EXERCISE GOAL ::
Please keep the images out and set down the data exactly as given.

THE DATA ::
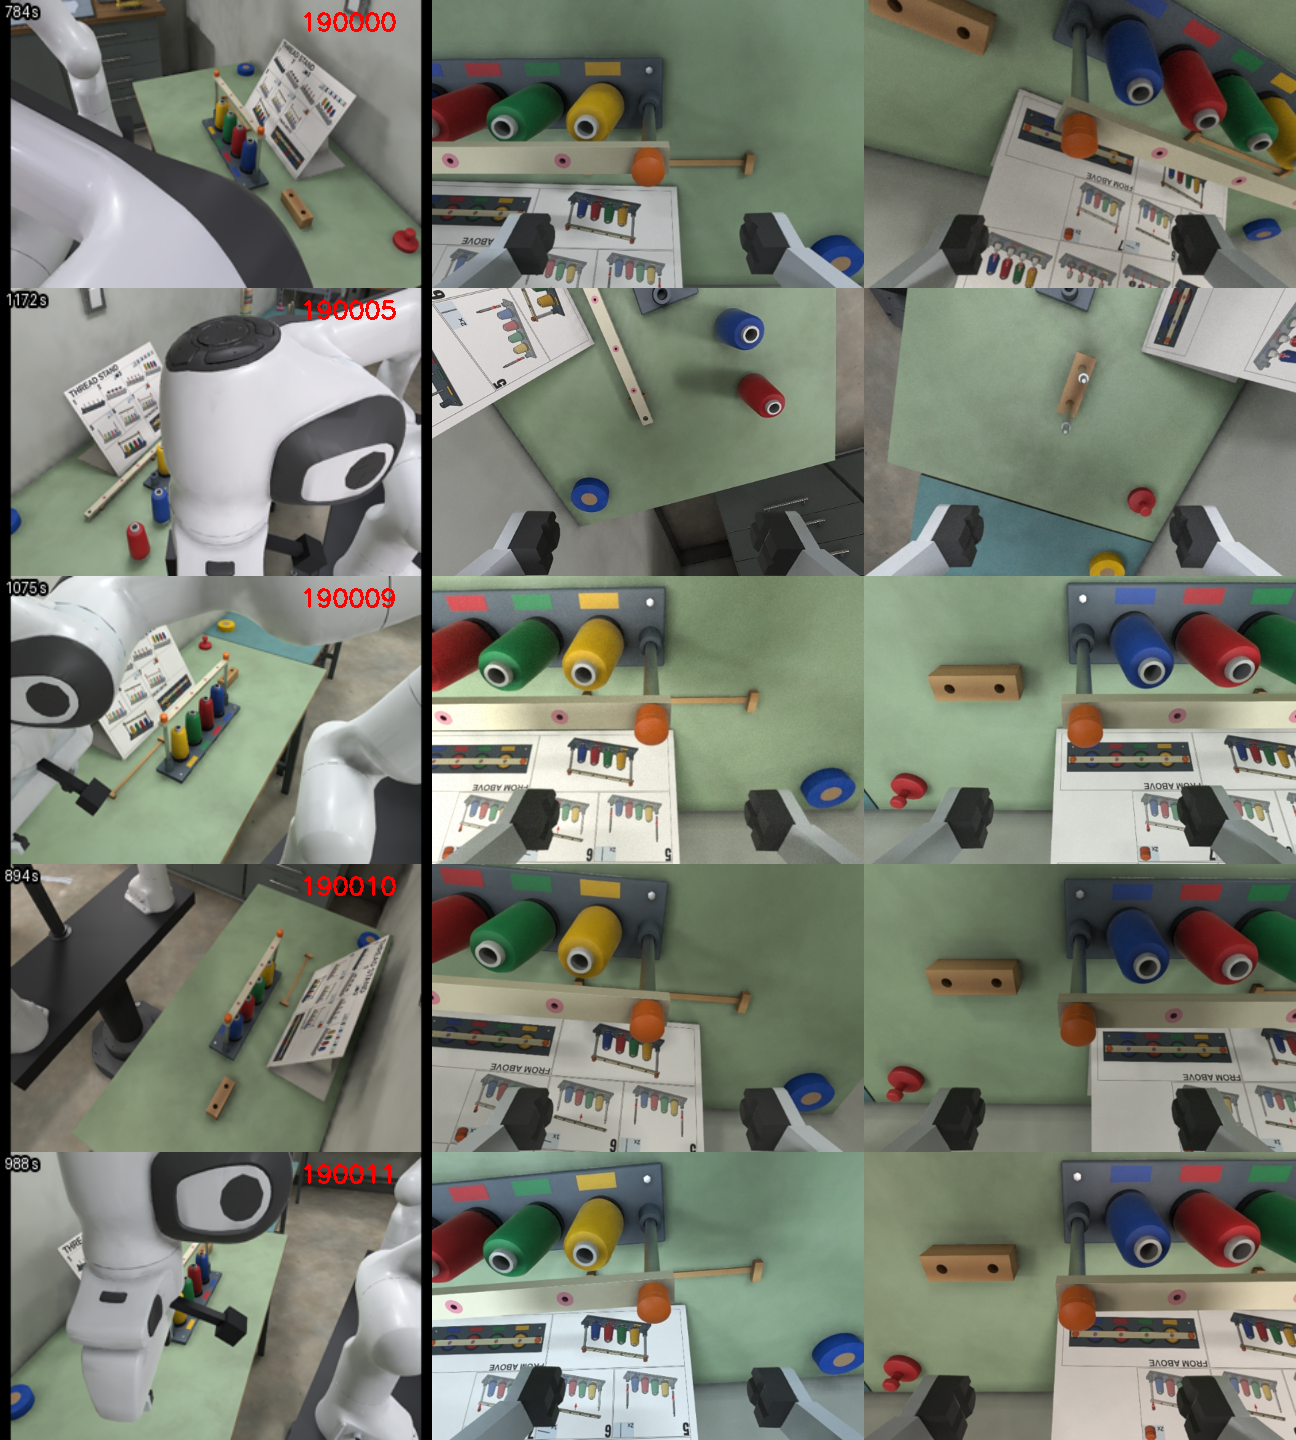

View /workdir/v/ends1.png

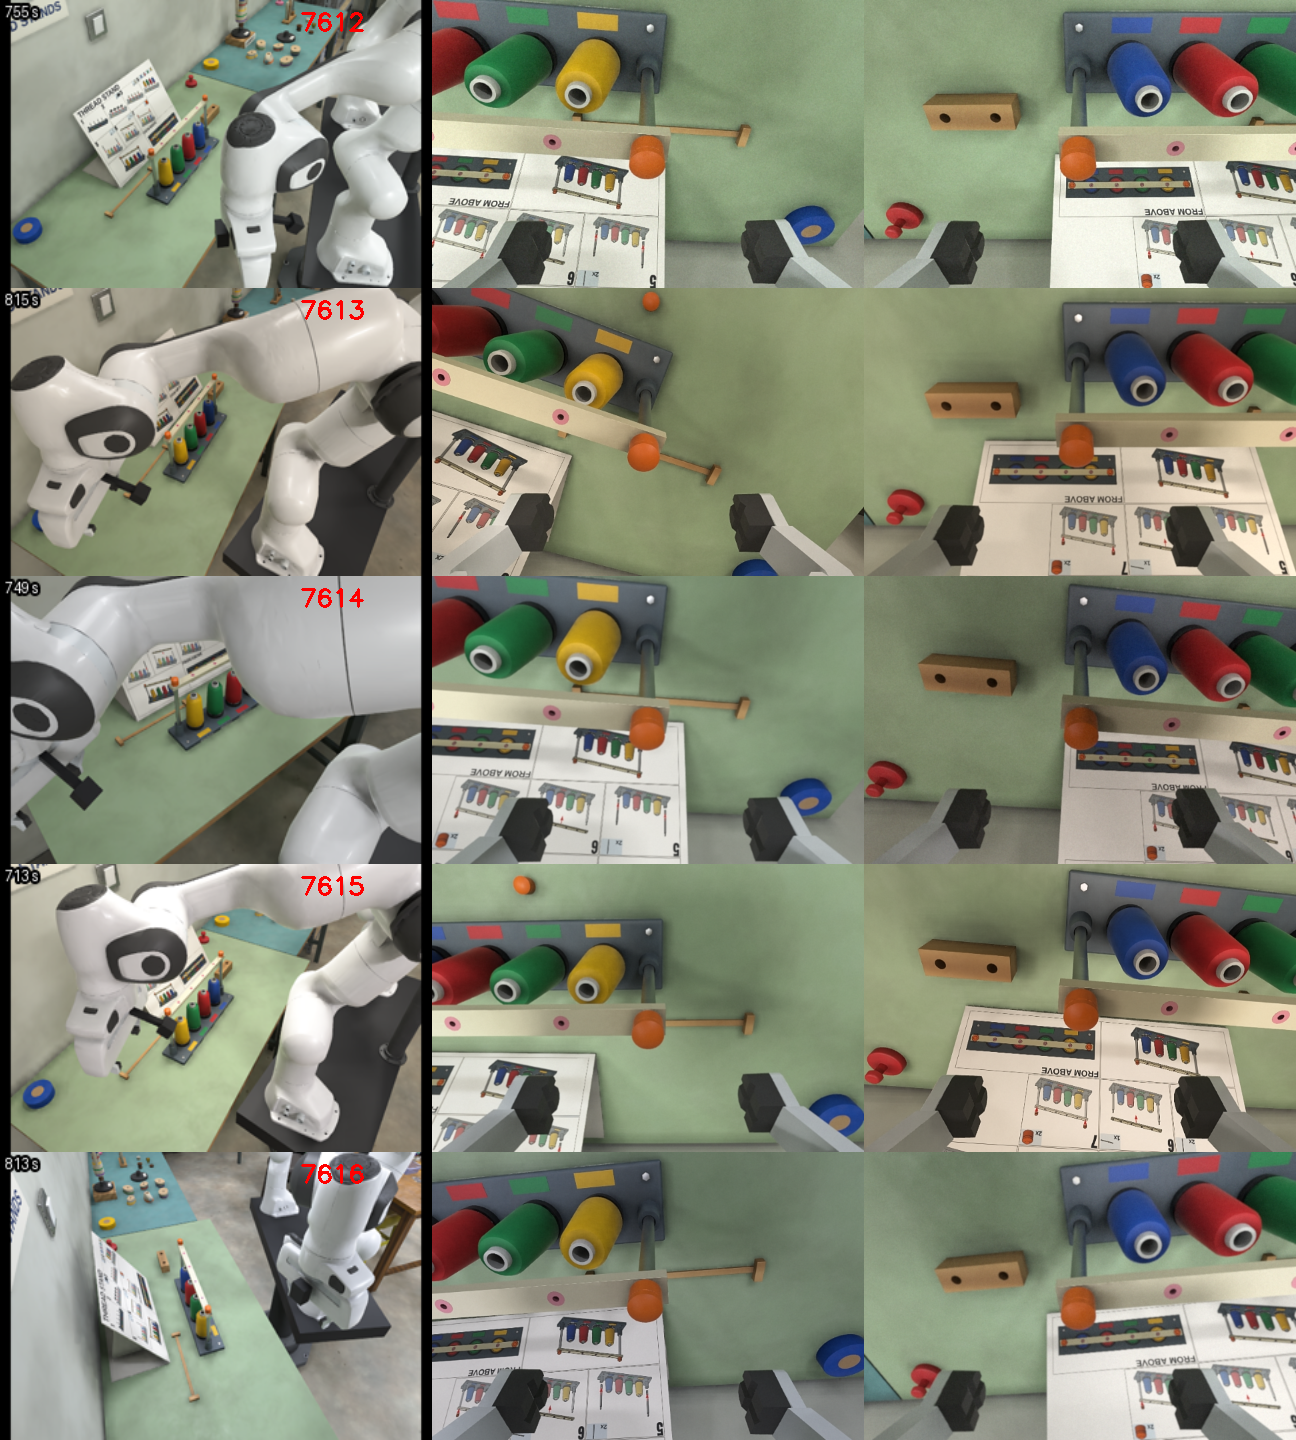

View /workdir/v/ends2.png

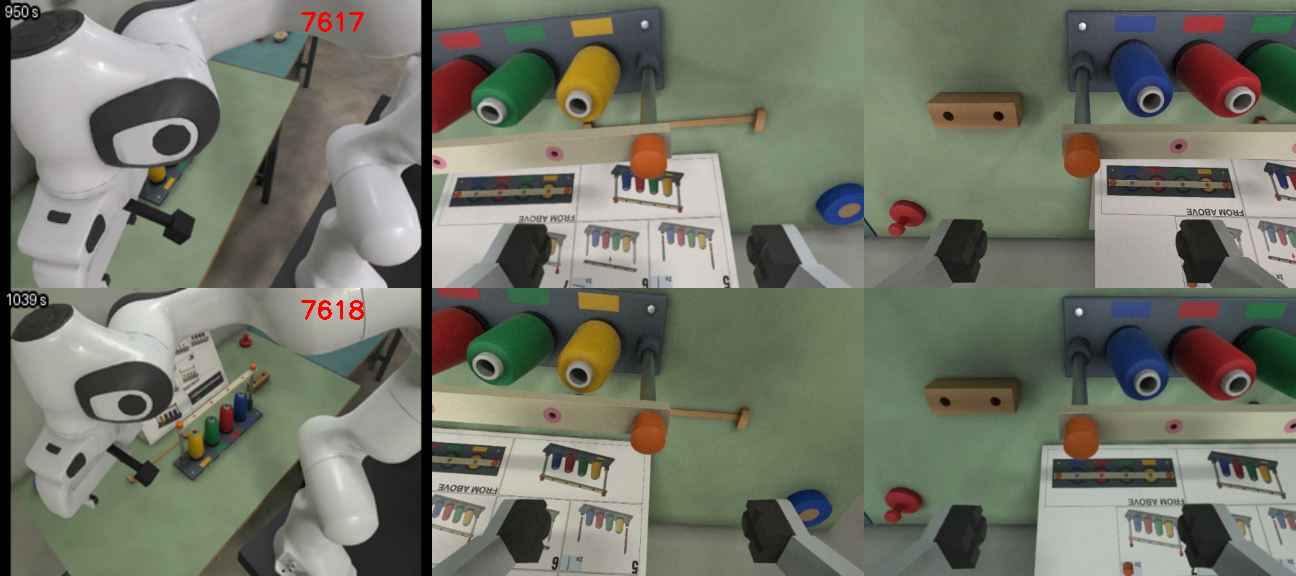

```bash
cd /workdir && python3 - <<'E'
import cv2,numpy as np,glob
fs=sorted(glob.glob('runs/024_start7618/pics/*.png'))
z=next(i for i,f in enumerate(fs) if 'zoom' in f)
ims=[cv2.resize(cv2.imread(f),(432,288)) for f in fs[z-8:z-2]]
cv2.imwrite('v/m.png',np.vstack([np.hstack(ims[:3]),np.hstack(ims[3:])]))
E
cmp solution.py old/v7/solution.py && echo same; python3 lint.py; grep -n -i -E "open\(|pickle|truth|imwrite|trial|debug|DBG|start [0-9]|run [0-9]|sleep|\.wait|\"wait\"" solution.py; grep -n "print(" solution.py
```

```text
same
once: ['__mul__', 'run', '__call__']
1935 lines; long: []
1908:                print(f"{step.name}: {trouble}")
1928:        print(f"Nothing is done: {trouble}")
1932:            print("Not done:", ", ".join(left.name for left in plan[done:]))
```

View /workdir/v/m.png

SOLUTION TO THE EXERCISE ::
View /workdir/v/ends1.png


View /workdir/v/ends2.png


```bash
cd /workdir && python3 - <<'E'
import cv2,numpy as np,glob
fs=sorted(glob.glob('runs/024_start7618/pics/*.png'))
z=next(i for i,f in enumerate(fs) if 'zoom' in f)
ims=[cv2.resize(cv2.imread(f),(432,288)) for f in fs[z-8:z-2]]
cv2.imwrite('v/m.png',np.vstack([np.hstack(ims[:3]),np.hstack(ims[3:])]))
E
cmp solution.py old/v7/solution.py && echo same; python3 lint.py; grep -n -i -E "open\(|pickle|truth|imwrite|trial|debug|DBG|start [0-9]|run [0-9]|sleep|\.wait|\"wait\"" solution.py; grep -n "print(" solution.py
```

```text
same
once: ['__mul__', 'run', '__call__']
1935 lines; long: []
1908:                print(f"{step.name}: {trouble}")
1928:        print(f"Nothing is done: {trouble}")
1932:            print("Not done:", ", ".join(left.name for left in plan[done:]))
```

View /workdir/v/m.png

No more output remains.